Perbedaan tersebut mengindikasikan perubahan perilaku konsumen. Gamer mulai memahami bahwa kapasitas VRAM dapat memengaruhi kemampuan GPU dalam menangani tekstur beresolusi tinggi, game dengan aset besar, serta pengaturan grafis modern.
Dengan semakin beratnya kebutuhan game PC, 8GB VRAM kini mulai terlihat sebagai kapasitas yang terlalu ketat untuk GPU baru. Konsumen yang membeli kartu grafis untuk digunakan selama beberapa tahun tentu memiliki alasan untuk memilih 16GB meskipun harus membayar lebih mahal.
RAMpocalypse Bisa Mengubah Tren
Masalahnya, pilihan 16GB juga datang dengan konsekuensi harga. Industri memori saat ini menghadapi lonjakan harga yang dikenal sebagai “RAMpocalypse”, dan GPU dengan VRAM lebih besar ikut terkena dampaknya karena membutuhkan lebih banyak chip memori.
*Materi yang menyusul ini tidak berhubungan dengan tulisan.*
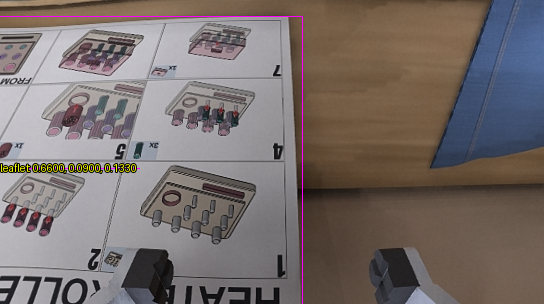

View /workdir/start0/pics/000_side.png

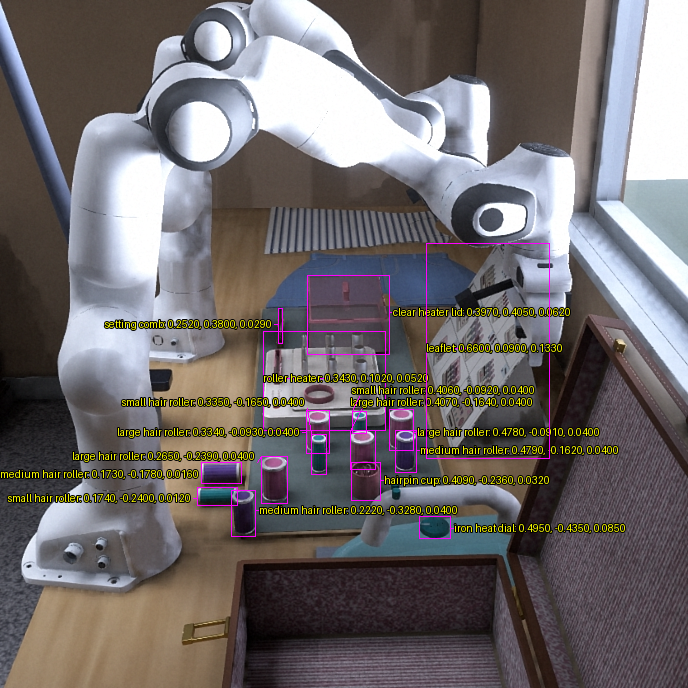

Kondisi tersebut membuat kartu grafis berkapasitas 16GB semakin mahal. Pada saat yang sama, PC Partner Group memperingatkan bahwa harga GPU murah berpotensi menjadi semakin tidak terjangkau pada paruh kedua 2026.
Kenaikan harga yang mulai terjadi pada Agustus juga belum sepenuhnya tercermin dalam data penjualan Juli. Artinya, angka Mindfactory untuk bulan berikutnya bisa memberikan gambaran berbeda jika konsumen mulai menahan pembelian akibat harga yang semakin tinggi.
Gamer Kini Membayar Lebih untuk Masa Pakai Lebih Panjang
Data Juli pada akhirnya menunjukkan satu tren yang sulit diabaikan: konsumen Jerman lebih memilih membayar mahal untuk VRAM daripada mengambil risiko membeli GPU 8GB yang mungkin lebih cepat mencapai batas kemampuan.
AMD mendapatkan keuntungan besar dari tren tersebut melalui Radeon RX 9070 XT dan jajaran kartu grafis 16GB lainnya. Nvidia tetap memiliki daya tarik kuat, terutama melalui RTX 5070 dan model kelas atas, tetapi persaingan volume penjualan menunjukkan bahwa kapasitas VRAM kini menjadi salah satu faktor penting dalam keputusan pembelian.
Bagi konsumen, persoalannya bukan lagi sekadar “GPU mana yang paling kencang?”, melainkan “berapa lama GPU ini akan tetap relevan?”. Dan berdasarkan penjualan Mindfactory pada Juli, semakin banyak gamer yang tampaknya memilih 16GB sebagai jawaban atas pertanyaan tersebut.